I'm reminded of a bitter story Hugh MacDiarmid tells in The Battle Continues (his book-length poem of protest against the fascist atrocities of the 1930s). He recounts the experience of one concentration camp survivor who escapes captivity—only to kill himself days later. MacDiarmid explains the cause of his despair: He had not realised that the outside world / Was so indifferent—that ministers, men of honour, human beings / Shake hands with bloody murderers.
I can only imagine that many a soldier or civilian detained and tortured in Russian-occupied eastern Ukraine right now would feel something similar—if they could see Trump grinning and shaking hands and strolling the red carpet with Putin on U.S. soil. The United States of America—which once claimed to support the struggle of countries like Ukraine for freedom from Russian aggression—now openly welcomes and fetes the man who is killing their people.
If Putin's actions in Ukraine resemble rather frighteningly Hitler's in the Sudetenland or Poland in the 1930s—that would make Trump Neville Chamberlain at best. Is he not now offering to hive off more Ukrainian territory in a doomed and short-sighted effort at appeasement? At worst—though—it makes Trump into a sort of Marshal Pétain: a collaborationist puppet head of a state under occupation. Which means that we are no longer America, but Vichy America.
After all, it was Putin's goons who intervened in the 2016 election to boost Trump's candidacy. It is Putin who has reaped one reward after another from helping install Trump in power. And Trump has primarily devoted his second term to trying to prosecute everyone in government who ever dared investigate Putin for doing so. As Koestler described in his book Scum of the Earth, Pétain likewise devoted himself in the early months of the Vichy regime to a similar purge of the civil service.
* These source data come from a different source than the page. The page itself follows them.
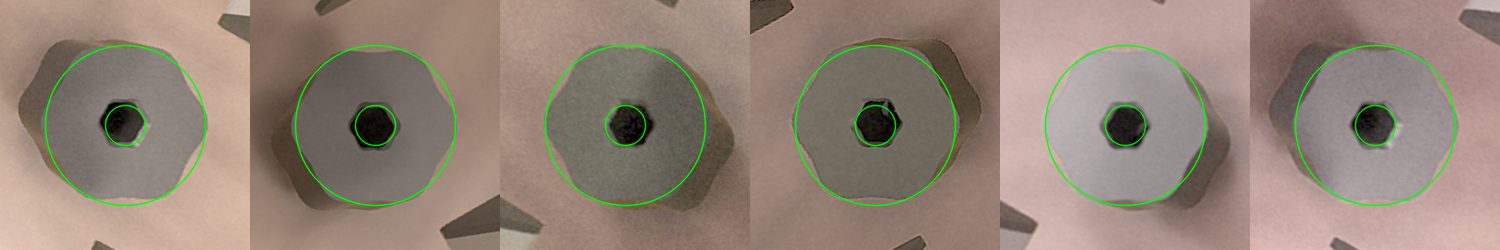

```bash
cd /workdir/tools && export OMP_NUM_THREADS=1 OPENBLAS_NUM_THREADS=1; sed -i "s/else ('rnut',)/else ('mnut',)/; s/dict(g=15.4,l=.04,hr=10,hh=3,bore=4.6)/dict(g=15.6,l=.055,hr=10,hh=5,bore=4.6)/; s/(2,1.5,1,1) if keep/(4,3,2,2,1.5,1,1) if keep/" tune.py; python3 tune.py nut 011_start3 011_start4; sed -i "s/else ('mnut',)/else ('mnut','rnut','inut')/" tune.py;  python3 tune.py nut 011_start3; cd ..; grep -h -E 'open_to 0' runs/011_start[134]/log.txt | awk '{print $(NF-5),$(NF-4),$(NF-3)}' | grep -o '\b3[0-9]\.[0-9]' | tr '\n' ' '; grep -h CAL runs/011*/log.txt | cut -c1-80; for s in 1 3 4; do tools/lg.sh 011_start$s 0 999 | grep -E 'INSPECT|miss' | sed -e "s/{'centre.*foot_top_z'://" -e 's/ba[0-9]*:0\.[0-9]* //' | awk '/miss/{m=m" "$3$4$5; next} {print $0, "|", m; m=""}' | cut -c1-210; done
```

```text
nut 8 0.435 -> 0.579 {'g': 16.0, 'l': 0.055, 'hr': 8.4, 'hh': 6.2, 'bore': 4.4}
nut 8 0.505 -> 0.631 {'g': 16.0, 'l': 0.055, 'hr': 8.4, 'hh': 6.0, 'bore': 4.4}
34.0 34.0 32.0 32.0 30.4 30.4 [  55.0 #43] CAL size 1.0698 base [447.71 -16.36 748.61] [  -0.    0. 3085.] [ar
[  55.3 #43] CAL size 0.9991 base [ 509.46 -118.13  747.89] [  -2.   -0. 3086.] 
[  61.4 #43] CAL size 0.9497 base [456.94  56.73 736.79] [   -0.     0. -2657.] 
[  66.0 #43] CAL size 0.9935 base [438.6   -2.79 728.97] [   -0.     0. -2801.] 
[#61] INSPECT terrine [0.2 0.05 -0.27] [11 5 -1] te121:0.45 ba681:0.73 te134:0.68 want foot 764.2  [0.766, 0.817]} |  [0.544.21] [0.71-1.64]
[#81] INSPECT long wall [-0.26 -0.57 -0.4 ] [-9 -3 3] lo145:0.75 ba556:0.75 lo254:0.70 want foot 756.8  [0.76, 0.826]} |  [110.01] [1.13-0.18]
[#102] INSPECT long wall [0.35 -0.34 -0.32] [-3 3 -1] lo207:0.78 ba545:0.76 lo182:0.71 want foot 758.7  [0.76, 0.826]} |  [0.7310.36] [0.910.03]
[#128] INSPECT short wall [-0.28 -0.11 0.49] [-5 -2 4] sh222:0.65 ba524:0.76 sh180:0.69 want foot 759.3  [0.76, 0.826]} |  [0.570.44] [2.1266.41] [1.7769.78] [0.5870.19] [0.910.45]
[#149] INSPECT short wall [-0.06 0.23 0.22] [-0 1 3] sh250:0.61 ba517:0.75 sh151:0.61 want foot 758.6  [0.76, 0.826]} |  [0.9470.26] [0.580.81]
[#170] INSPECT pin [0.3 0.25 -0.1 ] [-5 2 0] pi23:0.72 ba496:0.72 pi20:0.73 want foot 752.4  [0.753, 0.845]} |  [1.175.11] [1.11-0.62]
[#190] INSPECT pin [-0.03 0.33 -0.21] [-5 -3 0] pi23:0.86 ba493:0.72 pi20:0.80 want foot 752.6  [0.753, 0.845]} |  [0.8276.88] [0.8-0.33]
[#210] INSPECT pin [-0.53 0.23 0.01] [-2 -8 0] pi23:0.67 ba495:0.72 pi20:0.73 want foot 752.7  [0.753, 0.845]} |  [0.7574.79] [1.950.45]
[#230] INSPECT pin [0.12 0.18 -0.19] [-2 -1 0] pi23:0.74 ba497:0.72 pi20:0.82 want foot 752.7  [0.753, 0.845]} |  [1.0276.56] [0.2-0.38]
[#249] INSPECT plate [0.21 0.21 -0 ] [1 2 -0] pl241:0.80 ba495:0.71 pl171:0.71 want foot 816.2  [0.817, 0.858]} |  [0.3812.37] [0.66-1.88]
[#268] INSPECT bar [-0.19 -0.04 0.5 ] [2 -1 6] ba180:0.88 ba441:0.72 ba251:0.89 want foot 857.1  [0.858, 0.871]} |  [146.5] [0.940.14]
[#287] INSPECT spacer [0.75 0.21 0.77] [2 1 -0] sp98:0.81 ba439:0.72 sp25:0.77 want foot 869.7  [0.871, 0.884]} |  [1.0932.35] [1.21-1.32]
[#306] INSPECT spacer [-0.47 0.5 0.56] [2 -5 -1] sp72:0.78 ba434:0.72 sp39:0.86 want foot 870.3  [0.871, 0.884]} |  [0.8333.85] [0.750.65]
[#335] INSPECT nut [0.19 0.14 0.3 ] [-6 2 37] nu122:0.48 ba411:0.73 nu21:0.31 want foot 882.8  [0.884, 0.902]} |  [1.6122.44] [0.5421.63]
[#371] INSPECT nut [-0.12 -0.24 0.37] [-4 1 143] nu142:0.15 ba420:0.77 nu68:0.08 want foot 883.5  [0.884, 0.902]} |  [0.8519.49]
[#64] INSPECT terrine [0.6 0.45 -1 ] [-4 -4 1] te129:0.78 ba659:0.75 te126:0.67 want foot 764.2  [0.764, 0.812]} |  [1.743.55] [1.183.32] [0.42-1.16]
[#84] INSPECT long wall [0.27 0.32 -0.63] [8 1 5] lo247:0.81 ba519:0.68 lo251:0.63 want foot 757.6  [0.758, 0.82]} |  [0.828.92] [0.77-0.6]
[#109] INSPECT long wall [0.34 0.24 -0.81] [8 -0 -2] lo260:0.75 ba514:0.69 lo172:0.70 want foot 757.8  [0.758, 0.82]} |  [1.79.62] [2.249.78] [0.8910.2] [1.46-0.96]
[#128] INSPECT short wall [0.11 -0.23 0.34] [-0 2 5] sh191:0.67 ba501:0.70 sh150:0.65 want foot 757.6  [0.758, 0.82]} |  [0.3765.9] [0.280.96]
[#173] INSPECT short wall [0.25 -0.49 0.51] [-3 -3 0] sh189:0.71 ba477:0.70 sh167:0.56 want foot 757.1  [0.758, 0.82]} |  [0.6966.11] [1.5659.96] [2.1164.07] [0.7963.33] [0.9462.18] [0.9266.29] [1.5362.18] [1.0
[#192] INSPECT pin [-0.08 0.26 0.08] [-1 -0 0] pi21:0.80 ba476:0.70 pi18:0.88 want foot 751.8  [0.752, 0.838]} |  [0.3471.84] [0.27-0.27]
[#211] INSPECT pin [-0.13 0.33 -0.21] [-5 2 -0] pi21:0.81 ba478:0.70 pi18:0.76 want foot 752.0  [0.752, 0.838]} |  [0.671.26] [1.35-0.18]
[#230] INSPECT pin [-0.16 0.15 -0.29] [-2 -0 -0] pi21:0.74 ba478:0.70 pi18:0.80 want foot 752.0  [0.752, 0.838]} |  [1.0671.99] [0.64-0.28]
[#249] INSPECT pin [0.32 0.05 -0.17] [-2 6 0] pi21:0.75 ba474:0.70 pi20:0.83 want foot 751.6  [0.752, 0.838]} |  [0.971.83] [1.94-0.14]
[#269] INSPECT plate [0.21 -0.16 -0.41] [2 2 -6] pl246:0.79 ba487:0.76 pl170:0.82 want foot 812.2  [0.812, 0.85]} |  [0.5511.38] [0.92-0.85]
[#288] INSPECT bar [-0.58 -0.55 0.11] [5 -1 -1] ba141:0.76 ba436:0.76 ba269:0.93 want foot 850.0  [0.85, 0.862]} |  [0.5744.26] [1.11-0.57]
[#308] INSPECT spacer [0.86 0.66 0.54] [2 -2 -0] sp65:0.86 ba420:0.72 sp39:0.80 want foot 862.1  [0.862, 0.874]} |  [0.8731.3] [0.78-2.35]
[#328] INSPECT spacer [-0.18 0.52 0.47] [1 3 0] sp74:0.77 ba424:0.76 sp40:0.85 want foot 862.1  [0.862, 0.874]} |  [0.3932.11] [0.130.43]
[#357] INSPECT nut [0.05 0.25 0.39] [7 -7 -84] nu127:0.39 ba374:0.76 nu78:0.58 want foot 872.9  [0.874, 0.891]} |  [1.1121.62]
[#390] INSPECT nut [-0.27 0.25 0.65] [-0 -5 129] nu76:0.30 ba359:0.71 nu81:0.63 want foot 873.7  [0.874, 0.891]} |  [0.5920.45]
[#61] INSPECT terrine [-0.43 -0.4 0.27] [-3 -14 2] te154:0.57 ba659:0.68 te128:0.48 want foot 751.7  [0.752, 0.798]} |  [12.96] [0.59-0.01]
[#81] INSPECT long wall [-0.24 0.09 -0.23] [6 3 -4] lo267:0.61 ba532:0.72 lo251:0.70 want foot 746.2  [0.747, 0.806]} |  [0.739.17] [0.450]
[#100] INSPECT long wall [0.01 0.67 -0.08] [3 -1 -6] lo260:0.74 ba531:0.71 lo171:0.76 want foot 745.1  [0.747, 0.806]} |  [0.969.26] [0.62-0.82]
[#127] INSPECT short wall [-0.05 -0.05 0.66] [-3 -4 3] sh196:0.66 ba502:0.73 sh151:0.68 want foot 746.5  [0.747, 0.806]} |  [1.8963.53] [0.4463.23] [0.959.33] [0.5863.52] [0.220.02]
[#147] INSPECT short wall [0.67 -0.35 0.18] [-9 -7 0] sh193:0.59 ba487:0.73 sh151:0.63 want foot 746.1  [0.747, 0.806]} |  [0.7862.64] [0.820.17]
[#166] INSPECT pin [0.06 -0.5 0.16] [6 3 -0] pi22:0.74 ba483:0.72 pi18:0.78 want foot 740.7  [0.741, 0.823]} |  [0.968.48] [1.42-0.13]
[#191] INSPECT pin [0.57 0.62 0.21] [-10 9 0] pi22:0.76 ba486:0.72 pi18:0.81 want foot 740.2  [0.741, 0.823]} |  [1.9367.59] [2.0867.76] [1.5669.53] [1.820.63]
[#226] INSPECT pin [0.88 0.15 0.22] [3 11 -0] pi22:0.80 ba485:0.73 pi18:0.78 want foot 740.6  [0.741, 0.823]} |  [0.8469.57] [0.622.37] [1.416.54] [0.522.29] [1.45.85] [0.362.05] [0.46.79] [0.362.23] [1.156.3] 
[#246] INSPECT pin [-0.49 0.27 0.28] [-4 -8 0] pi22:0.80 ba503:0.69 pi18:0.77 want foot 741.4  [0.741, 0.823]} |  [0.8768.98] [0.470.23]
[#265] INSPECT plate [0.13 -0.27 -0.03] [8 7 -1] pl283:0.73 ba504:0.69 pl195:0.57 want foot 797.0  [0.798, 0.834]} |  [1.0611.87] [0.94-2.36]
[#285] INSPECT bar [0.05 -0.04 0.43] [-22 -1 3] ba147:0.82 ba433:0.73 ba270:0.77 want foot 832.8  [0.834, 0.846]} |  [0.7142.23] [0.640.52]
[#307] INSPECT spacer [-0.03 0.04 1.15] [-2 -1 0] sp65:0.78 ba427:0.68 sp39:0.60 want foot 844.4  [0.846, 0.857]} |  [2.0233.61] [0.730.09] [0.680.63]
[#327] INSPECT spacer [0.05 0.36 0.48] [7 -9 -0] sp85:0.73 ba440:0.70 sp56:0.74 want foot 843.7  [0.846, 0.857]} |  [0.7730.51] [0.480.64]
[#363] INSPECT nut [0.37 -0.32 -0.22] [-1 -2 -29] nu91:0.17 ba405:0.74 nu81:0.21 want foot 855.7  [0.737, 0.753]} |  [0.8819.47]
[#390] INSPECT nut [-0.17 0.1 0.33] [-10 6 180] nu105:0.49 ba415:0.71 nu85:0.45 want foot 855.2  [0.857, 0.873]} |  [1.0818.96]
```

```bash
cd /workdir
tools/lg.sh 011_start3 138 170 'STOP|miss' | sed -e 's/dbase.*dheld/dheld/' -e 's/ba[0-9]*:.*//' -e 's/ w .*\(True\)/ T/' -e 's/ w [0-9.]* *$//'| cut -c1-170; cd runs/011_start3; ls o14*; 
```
And of course, in Putin and Trump's much-vaunted meeting, Trump managed to secure no concessions from Russia whatsoever. Instead, he merely reiterated his close affinity with Putin, repeating his line about "going through the Russia hoax together," etc., while Putin flattered Trump's pride with a political talking point claiming the war wouldn't have happened on his watch.
While Ukrainians are still dying or being tortured in Russian prison camps—in short—Trump and Putin are performing mutual fellatio.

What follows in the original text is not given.